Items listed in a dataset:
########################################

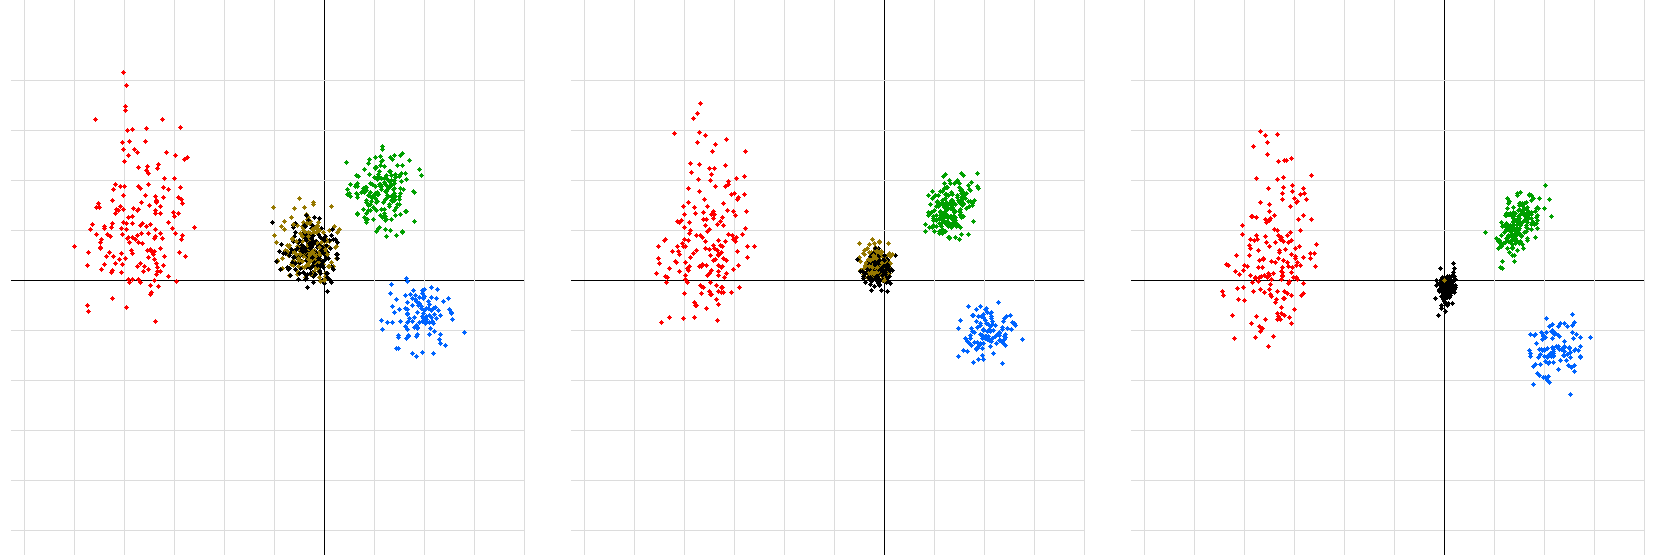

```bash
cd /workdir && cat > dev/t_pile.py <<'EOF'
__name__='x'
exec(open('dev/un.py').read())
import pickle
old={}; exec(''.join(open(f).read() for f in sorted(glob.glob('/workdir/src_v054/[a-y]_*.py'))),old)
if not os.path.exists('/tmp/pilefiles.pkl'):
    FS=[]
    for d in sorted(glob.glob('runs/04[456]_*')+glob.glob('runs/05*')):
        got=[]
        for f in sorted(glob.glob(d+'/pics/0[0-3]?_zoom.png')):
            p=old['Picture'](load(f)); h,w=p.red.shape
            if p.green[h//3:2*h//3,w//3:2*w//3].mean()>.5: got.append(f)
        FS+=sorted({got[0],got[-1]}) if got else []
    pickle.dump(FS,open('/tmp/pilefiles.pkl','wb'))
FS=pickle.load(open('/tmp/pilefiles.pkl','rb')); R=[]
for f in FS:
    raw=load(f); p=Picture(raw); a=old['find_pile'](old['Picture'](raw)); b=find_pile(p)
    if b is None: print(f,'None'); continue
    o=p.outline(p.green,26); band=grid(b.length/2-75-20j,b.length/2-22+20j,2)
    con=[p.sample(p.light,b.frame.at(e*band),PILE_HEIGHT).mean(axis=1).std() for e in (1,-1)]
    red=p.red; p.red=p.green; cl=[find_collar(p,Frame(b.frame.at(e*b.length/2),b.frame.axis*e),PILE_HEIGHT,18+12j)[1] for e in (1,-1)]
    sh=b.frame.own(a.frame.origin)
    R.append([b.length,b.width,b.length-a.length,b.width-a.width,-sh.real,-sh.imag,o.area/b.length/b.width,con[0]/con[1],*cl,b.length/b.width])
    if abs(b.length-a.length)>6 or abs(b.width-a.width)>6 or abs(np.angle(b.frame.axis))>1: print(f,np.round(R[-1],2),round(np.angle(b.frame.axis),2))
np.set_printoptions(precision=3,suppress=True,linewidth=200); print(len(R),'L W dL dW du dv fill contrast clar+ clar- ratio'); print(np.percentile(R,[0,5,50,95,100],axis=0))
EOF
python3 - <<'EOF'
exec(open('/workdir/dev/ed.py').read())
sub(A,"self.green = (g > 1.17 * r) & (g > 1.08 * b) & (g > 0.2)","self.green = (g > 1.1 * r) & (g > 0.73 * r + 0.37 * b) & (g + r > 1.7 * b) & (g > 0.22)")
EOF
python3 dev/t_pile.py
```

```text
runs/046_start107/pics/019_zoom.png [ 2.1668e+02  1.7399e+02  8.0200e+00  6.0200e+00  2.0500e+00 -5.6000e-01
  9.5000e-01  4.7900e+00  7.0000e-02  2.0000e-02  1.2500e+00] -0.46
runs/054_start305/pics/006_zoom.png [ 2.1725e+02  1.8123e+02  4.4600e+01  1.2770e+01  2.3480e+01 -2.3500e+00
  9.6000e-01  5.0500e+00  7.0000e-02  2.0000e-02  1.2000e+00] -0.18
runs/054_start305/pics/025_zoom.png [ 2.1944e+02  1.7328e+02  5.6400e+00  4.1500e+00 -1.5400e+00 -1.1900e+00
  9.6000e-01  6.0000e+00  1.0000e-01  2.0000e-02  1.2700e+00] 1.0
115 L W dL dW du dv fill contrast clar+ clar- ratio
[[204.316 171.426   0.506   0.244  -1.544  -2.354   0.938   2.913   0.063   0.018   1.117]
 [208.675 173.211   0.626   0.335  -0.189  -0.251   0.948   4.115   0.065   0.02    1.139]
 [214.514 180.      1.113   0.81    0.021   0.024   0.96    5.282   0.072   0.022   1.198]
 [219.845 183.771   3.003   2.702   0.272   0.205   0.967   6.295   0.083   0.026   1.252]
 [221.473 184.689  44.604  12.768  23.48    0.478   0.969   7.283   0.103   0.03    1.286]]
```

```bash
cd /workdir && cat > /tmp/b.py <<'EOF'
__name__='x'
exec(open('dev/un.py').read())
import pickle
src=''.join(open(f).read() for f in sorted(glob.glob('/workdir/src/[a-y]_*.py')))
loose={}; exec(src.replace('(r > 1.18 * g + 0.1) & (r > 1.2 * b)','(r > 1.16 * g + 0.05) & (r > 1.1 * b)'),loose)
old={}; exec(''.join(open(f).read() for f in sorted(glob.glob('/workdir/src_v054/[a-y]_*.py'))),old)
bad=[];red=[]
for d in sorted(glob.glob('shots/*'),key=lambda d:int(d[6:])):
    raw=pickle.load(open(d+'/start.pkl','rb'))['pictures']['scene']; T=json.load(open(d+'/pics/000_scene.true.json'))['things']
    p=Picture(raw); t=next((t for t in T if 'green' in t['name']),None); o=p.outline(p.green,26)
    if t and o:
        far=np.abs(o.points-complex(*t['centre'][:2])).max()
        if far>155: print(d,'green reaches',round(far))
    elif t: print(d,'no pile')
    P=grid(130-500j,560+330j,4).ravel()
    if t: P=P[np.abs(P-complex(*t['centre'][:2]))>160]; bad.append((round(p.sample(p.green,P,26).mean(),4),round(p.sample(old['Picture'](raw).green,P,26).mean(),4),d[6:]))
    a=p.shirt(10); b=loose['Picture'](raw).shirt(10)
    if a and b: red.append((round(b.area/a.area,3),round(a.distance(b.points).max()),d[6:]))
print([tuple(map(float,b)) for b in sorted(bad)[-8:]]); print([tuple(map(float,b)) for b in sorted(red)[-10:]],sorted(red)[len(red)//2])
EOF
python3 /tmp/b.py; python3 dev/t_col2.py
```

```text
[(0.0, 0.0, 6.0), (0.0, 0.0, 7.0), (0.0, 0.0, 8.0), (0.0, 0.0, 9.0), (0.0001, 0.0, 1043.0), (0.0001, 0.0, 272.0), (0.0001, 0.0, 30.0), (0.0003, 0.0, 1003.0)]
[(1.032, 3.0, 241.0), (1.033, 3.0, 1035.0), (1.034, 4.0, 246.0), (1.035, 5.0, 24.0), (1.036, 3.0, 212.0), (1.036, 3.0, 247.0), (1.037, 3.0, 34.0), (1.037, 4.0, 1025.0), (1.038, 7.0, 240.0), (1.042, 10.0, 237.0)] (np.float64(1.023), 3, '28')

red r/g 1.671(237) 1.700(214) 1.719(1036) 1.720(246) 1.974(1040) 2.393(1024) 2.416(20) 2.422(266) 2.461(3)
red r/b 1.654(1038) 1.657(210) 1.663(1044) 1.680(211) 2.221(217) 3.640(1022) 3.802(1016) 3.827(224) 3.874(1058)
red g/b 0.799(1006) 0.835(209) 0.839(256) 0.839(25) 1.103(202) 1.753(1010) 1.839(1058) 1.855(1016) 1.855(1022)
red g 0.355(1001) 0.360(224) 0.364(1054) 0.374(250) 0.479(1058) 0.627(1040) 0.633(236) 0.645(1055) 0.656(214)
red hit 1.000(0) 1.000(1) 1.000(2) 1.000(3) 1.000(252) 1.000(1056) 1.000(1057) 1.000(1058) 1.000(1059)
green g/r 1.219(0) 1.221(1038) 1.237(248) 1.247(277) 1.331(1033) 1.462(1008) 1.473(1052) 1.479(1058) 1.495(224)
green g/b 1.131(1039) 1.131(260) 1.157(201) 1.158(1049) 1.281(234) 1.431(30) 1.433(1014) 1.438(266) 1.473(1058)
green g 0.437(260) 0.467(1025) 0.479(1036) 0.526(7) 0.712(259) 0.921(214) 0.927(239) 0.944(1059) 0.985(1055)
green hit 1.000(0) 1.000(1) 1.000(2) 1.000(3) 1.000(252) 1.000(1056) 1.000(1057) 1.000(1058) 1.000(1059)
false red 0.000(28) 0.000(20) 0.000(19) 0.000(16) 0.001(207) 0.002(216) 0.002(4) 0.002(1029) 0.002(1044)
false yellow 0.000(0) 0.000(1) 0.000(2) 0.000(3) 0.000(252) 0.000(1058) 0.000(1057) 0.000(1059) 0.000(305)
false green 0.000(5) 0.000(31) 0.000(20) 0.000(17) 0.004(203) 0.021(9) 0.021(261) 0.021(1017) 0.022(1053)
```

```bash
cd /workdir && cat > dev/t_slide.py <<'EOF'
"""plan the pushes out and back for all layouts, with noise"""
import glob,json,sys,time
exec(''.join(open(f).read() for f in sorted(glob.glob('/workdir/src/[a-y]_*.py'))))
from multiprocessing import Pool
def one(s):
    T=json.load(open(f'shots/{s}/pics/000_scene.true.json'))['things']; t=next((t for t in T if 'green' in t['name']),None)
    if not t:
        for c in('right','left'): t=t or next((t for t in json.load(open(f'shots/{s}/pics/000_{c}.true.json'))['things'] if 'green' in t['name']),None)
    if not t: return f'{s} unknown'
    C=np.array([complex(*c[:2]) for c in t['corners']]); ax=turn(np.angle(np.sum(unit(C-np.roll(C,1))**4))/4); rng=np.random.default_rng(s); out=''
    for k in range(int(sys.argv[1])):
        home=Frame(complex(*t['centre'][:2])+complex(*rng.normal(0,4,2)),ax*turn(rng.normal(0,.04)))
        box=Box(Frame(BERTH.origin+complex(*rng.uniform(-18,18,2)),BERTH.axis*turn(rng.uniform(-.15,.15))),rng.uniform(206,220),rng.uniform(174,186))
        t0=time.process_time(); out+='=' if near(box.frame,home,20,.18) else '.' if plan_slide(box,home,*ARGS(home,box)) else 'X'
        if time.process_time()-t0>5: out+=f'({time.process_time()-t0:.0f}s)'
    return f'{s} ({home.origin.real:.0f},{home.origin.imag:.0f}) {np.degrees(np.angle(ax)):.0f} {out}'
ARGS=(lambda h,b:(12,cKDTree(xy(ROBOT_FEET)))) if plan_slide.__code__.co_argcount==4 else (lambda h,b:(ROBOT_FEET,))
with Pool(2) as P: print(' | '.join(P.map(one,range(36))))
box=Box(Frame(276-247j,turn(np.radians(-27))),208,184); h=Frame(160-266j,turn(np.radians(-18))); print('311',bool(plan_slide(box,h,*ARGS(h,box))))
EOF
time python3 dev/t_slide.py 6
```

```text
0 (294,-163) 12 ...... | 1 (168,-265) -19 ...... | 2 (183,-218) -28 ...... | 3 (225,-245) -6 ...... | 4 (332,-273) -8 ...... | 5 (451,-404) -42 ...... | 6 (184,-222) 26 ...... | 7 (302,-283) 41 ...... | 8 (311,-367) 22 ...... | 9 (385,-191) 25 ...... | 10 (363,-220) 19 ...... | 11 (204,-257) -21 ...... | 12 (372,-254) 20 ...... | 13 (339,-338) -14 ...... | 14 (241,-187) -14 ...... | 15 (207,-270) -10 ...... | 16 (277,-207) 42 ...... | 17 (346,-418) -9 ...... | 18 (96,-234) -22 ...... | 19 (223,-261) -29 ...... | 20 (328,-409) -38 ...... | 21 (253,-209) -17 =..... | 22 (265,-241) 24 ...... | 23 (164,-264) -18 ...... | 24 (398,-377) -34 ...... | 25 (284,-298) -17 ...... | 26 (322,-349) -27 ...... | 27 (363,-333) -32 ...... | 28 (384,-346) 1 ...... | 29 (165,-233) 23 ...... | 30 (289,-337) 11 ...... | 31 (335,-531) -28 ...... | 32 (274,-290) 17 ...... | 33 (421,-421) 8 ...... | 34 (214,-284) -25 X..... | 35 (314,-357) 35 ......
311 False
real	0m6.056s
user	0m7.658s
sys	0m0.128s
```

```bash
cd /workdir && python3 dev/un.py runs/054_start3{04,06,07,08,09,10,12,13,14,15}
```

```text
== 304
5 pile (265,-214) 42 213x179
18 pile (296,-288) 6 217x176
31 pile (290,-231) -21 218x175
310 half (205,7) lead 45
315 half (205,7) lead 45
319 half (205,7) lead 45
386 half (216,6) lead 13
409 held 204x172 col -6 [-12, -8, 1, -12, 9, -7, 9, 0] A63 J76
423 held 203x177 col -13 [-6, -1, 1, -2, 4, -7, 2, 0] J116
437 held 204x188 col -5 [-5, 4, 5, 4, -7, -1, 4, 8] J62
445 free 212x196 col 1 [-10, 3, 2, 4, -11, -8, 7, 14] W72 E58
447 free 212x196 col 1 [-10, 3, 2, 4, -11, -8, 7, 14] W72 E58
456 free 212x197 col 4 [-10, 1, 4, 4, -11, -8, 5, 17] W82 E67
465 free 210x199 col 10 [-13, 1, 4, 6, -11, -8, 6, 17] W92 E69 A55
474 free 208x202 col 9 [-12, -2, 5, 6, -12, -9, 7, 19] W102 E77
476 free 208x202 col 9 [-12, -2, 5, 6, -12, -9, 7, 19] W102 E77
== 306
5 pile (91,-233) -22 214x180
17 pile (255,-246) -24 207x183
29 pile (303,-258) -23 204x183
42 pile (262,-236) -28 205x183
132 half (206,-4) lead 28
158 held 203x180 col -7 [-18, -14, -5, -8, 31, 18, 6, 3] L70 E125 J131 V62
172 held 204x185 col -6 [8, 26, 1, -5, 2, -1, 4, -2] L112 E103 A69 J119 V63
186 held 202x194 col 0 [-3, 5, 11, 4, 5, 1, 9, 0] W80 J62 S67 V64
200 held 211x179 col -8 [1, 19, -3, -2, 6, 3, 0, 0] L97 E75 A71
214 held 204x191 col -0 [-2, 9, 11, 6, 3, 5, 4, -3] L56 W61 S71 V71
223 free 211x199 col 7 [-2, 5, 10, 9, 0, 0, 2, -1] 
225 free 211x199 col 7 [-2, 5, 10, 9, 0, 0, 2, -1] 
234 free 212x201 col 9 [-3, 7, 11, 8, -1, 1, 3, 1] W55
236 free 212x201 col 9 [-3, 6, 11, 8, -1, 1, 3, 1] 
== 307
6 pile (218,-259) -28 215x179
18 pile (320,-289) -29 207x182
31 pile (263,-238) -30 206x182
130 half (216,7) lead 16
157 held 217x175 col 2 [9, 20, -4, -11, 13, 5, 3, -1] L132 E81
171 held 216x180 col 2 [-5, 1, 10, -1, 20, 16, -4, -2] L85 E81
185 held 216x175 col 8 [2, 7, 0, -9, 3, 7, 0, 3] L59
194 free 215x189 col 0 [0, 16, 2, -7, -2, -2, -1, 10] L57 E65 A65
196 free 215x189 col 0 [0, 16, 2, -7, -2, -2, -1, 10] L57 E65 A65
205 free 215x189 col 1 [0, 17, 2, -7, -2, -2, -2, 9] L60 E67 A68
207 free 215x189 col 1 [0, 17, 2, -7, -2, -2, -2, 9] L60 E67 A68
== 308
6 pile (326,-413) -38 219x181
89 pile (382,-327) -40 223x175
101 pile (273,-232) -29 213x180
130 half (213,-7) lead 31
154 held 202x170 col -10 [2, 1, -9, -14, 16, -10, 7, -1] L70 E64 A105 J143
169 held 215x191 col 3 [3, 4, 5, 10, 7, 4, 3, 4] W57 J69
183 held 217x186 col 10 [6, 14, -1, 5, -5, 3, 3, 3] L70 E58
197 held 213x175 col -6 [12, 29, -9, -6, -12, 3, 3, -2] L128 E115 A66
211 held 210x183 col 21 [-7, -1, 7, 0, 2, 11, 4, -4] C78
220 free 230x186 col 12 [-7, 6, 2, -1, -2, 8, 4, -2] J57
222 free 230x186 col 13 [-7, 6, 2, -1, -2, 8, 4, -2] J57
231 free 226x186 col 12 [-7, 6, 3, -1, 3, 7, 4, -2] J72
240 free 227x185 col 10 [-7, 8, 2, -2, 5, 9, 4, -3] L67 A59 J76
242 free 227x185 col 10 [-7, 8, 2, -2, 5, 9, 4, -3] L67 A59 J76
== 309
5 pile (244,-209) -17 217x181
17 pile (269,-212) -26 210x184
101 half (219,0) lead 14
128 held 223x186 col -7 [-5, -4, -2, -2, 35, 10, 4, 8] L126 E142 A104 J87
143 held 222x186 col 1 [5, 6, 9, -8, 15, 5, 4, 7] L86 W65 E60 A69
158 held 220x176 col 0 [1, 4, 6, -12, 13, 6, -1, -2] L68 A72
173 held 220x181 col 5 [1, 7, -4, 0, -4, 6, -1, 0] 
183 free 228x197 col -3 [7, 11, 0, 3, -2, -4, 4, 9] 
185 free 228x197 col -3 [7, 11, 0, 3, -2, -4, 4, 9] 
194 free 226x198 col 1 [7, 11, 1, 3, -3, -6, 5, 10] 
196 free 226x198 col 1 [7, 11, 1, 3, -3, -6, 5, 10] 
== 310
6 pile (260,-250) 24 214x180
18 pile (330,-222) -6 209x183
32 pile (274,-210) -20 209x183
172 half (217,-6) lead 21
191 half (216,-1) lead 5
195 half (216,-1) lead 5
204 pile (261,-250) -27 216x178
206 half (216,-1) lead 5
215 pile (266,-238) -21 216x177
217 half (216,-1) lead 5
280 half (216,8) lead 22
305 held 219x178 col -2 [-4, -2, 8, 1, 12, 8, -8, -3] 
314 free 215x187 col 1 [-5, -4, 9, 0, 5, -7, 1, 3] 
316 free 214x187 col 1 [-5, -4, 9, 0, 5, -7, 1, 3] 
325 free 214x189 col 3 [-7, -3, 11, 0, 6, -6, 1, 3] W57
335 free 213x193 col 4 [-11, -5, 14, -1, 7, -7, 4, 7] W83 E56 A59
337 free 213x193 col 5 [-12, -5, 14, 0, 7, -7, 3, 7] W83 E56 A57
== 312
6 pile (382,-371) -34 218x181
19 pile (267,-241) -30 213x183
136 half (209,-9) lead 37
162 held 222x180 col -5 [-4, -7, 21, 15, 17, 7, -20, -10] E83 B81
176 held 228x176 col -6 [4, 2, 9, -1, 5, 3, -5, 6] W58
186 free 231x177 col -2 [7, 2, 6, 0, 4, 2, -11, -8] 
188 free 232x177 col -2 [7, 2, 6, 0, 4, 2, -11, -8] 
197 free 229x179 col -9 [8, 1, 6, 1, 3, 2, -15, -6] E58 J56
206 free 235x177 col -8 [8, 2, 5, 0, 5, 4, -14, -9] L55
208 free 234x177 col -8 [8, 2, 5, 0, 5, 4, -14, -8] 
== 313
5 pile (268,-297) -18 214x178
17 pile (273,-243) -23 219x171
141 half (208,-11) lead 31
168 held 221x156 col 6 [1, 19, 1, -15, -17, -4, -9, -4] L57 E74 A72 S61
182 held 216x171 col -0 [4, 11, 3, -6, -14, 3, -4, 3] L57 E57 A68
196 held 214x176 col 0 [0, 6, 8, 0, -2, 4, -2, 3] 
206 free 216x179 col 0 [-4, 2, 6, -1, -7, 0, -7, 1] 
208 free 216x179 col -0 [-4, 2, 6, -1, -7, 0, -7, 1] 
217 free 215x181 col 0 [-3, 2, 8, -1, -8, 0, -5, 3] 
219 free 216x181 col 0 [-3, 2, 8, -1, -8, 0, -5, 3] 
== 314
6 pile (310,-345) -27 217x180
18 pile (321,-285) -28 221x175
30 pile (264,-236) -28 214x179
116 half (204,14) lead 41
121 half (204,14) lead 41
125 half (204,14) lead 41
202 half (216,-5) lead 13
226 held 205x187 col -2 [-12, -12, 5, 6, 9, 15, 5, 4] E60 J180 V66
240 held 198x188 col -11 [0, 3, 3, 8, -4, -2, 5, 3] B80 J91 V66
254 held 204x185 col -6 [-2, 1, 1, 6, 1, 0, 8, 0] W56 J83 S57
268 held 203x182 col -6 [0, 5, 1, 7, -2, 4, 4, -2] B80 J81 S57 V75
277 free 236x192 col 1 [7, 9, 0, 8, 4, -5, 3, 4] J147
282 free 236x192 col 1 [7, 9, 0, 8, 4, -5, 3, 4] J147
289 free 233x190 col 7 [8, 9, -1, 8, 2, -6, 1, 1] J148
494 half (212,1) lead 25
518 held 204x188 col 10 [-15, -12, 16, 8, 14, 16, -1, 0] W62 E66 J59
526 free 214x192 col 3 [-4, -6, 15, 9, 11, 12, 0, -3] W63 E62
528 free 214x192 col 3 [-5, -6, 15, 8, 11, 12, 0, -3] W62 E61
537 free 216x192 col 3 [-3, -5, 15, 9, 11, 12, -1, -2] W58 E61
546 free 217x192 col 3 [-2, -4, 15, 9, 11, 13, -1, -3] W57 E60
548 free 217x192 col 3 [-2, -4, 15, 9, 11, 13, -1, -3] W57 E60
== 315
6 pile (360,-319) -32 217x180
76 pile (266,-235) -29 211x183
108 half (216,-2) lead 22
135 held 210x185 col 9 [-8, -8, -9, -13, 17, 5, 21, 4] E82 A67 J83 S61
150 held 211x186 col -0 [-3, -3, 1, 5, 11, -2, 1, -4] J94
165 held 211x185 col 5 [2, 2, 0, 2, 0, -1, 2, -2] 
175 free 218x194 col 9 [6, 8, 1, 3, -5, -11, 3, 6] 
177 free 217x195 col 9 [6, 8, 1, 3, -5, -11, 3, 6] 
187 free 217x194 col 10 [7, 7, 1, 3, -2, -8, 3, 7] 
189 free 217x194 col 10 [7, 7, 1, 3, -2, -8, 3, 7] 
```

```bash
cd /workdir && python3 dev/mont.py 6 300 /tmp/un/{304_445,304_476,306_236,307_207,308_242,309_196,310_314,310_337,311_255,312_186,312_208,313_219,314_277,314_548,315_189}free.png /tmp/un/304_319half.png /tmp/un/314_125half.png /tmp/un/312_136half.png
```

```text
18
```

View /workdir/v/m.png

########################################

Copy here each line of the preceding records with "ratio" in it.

np.set_printoptions(precision=3,suppress=True,linewidth=200); print(len(R),'L W dL dW du dv fill contrast clar+ clar- ratio'); print(np.percentile(R,[0,5,50,95,100],axis=0))
115 L W dL dW du dv fill contrast clar+ clar- ratio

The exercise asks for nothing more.